Becerra, and Melissa. “Mental Health and Academic Performance of First-Generation College Students and Continuing-Generation College Students.” EScholarship, University of California, 28 June 2018,

Close, Ciara, et al. “The Mental Health and Wellbeing of First Generation Migrants: a Systematic-Narrative Review of Reviews.” Globalization and Health, BioMed Central, 25 Aug. 2016,

House, Lisa A, et al. “Supporting the Mental Health Needs of First Generation College Students.” Taylor & Francis, 18 Feb. 2019,

Stableton, Michael J, et al. “First-Generation Students’ Sense of Belonging, Mental Health, and Use of Counseling Services at Public Research Universities.” Research Gate, Apr. 2014,’_Sense_of_Belonging_Mental_Health_and_Use_of_Counseling_Services_at_Public_Research_Universities.

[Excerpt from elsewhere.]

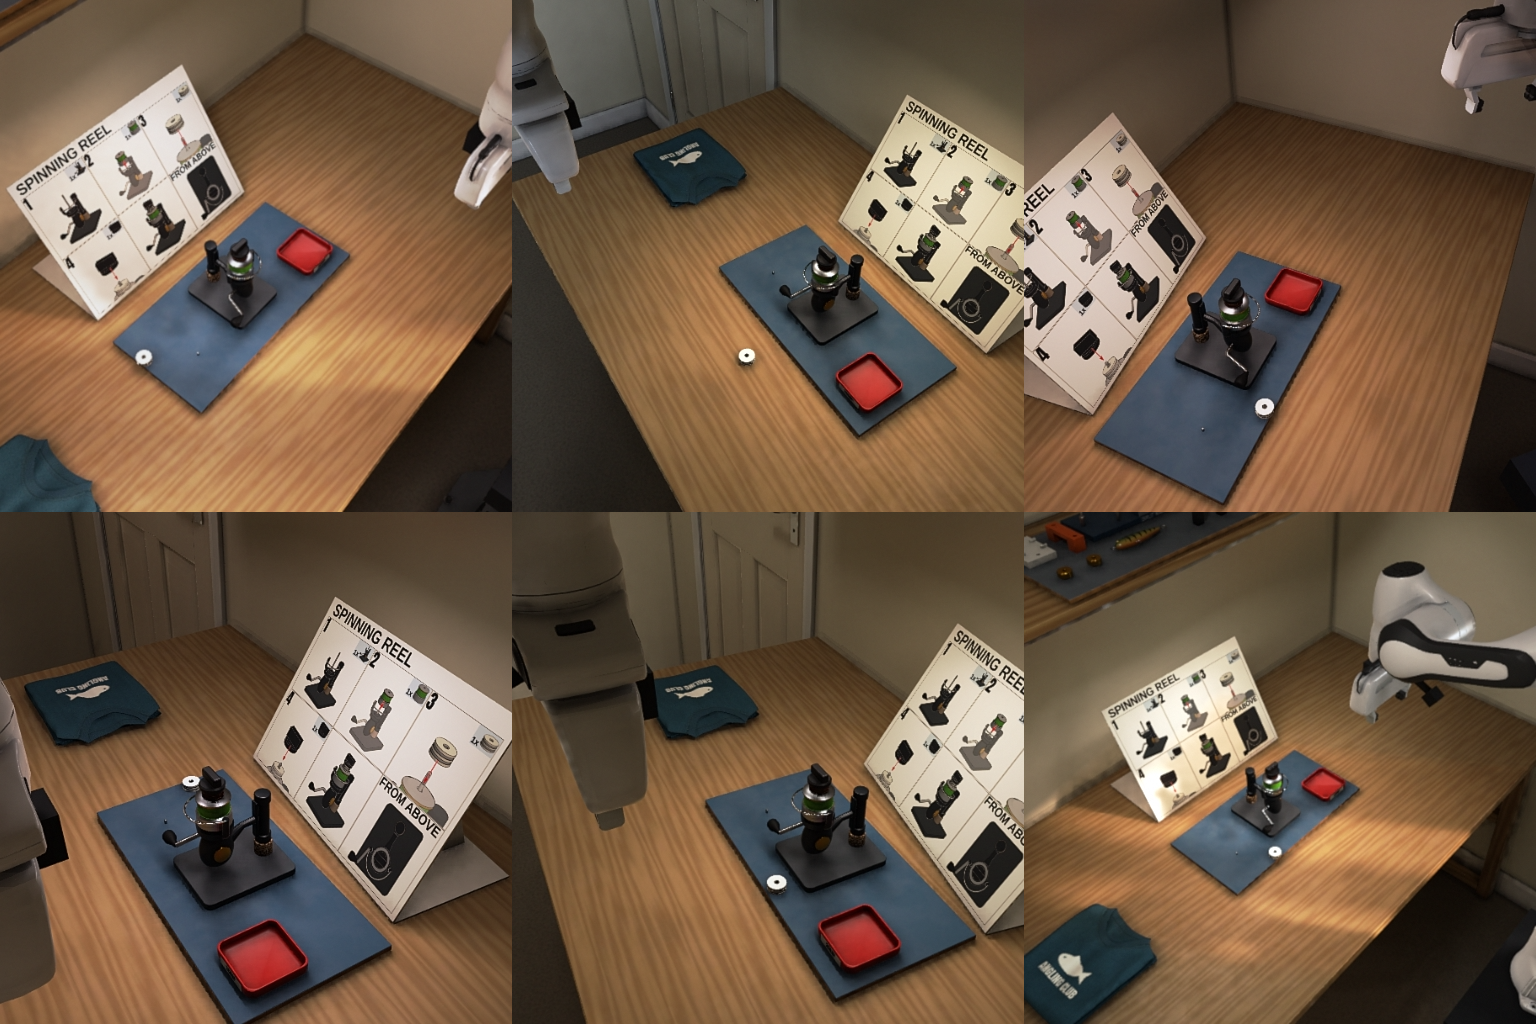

Ted Talk. “First Generation Students | Todd Hibbs | TEDxAlmaCollege” YouTube, speech by Todd Hibbs, 10 May 2016,

“Q&A: First-Generation Students.” The New York Times, The New York Times, 2 June 2017,

Share this project
  1. April 26, 2019 by Addie

    This is really cool, Madison! Thanks for giving me a new perspective and insight into what it means for a kid pursuing a higher education to be a first generation child as well. We had an assembly last year where some students spoke to this, and from what I remember they said, you hit it on the head.

  2. April 26, 2019 by Jaren.Manivong

    As a first generation kid, I can definitely resonate with this project. I definitely have experienced extreme pressure and college-related stress, and the pressure to succeed. One of the main sources of this stress however has come from my parents. How do you think we can get immigrant parents to be more healthily supportive of their children rather than pressuring them in such a way that depression and anxiety and feelings of not reaching full potential are the consequences?

  3. April 27, 2019 by Rachel.Dulski

    Madison, I really enjoyed hearing your story and perspective. I am curious, how would you include extra support for first-generation children? I know that at my school we have a program to make sure students are transitioning well and are supported. Were you thinking of adding extra support to schools and how would you implement it?

  4. April 28, 2019 by Heather .Hersey

    Hi Madison, this is a very unique and important perspective on psychology. Have you read about any programs that are serving first-general students well?